Connect a pressure source to the supply pressure regulator and be sure the regulator is delivering the correct supply pressure to the controller. The controller must be connected open loop (Open loop: The controller output pressure changes must be dead ended into a pressure gauge). The following procedures use a 0.2 to 1.0 bar (3 to 15 psig) output pressure range as an example. For a 0.4 to 2.0 bar (6 to 30 psig) output range, adjust the values as appropriate.

1.Complete the above connections and provide a process pressure equal to the sensing element range.

2.Rotate the proportional band adjustment knob, shown in figure 4, to 1.5 (15 percent proportional band).
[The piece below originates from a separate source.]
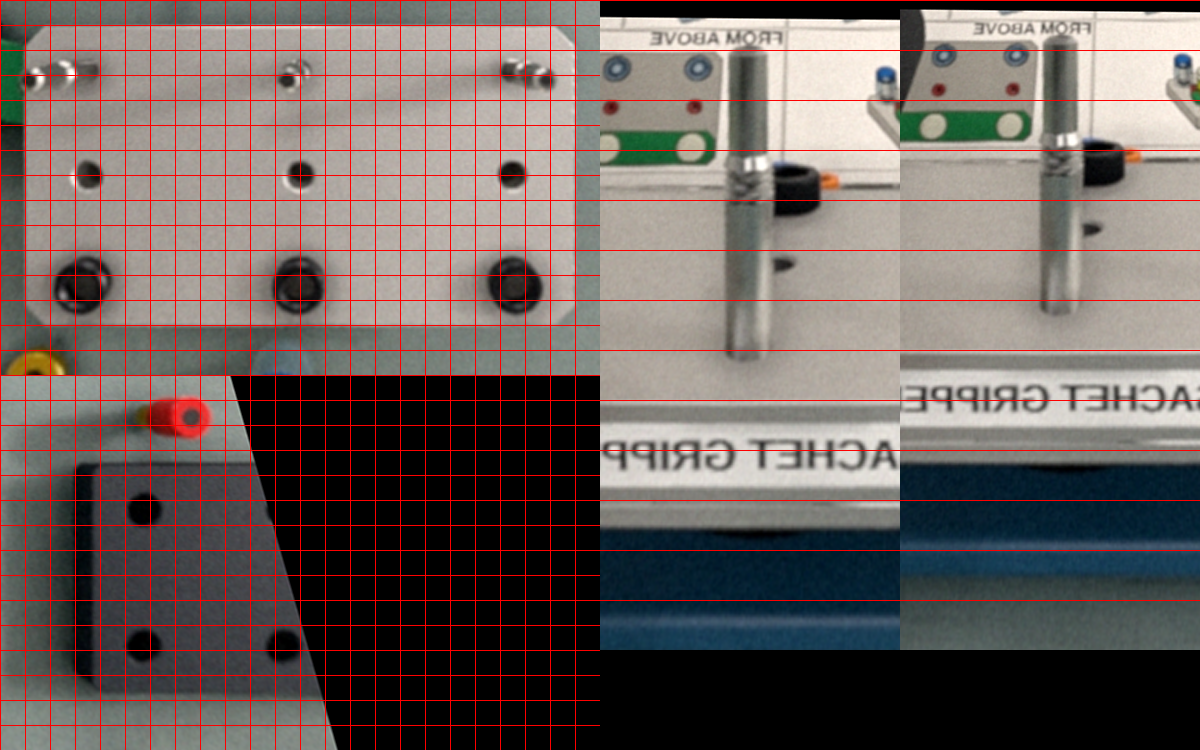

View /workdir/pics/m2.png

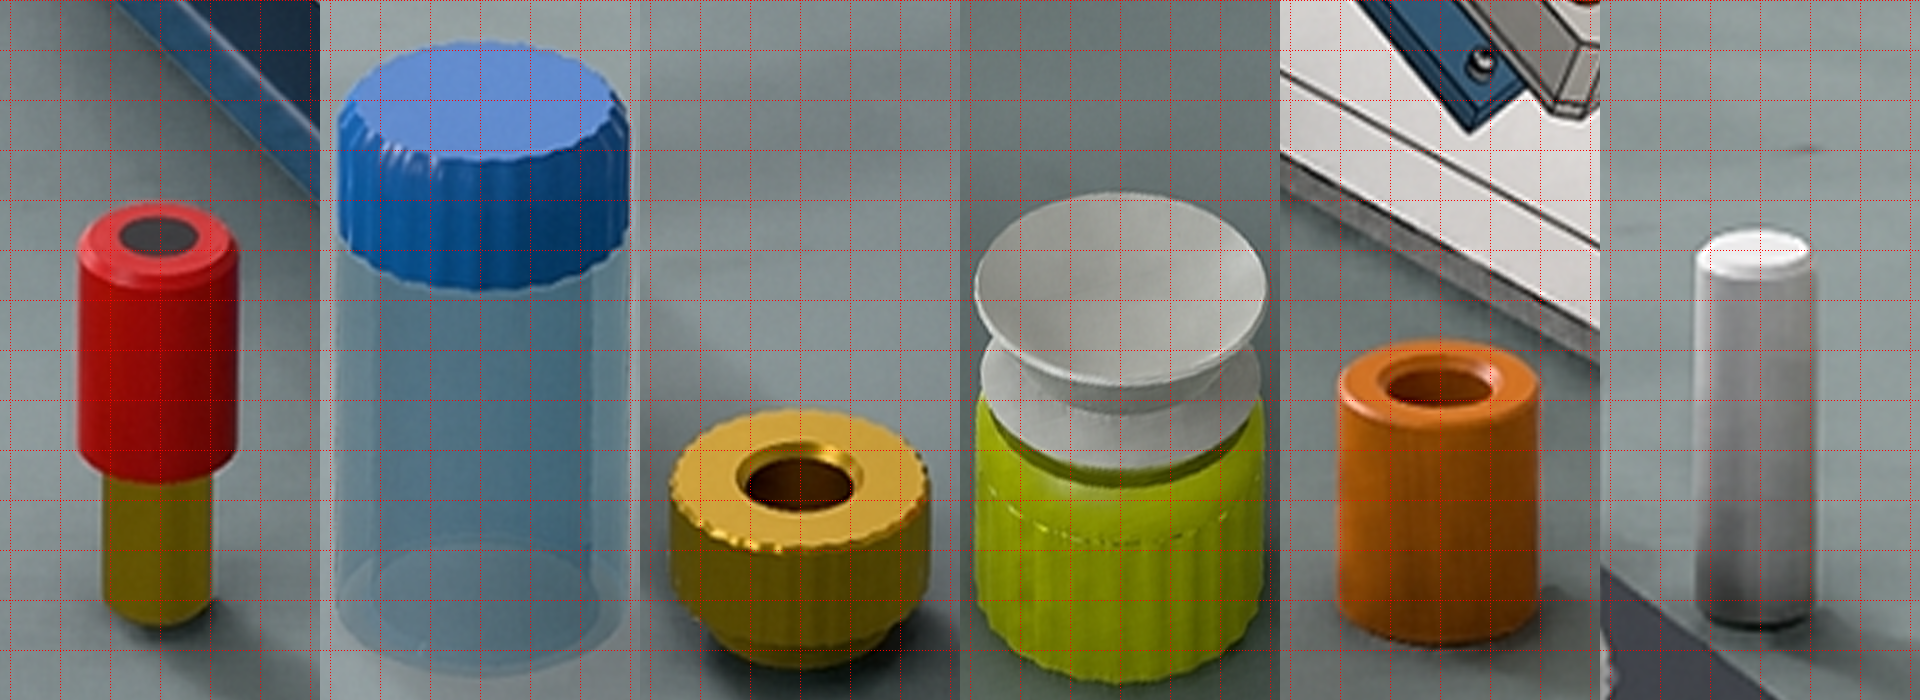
3.Verify that the calibration adjuster screws (key 48) are at mid-position in the calibration adjuster (key 36) slots.

Depending upon the controller action, perform one or the other of the following procedures.

12

Instruction Manual	C1 Controllers and Transmitters
D103292X012	May 2014

For reverse-acting controllers:

4.Apply an input pressure equal to the sensing element upper range value.

5.Rotate the pressure setting knob to the maximum value.

6.Adjust the nozzle (key 54) until the controller output pressure is between 0.6 and 0.7 bar (8 and 10 psig).

7.Apply an input pressure equal to the sensing element lower range value.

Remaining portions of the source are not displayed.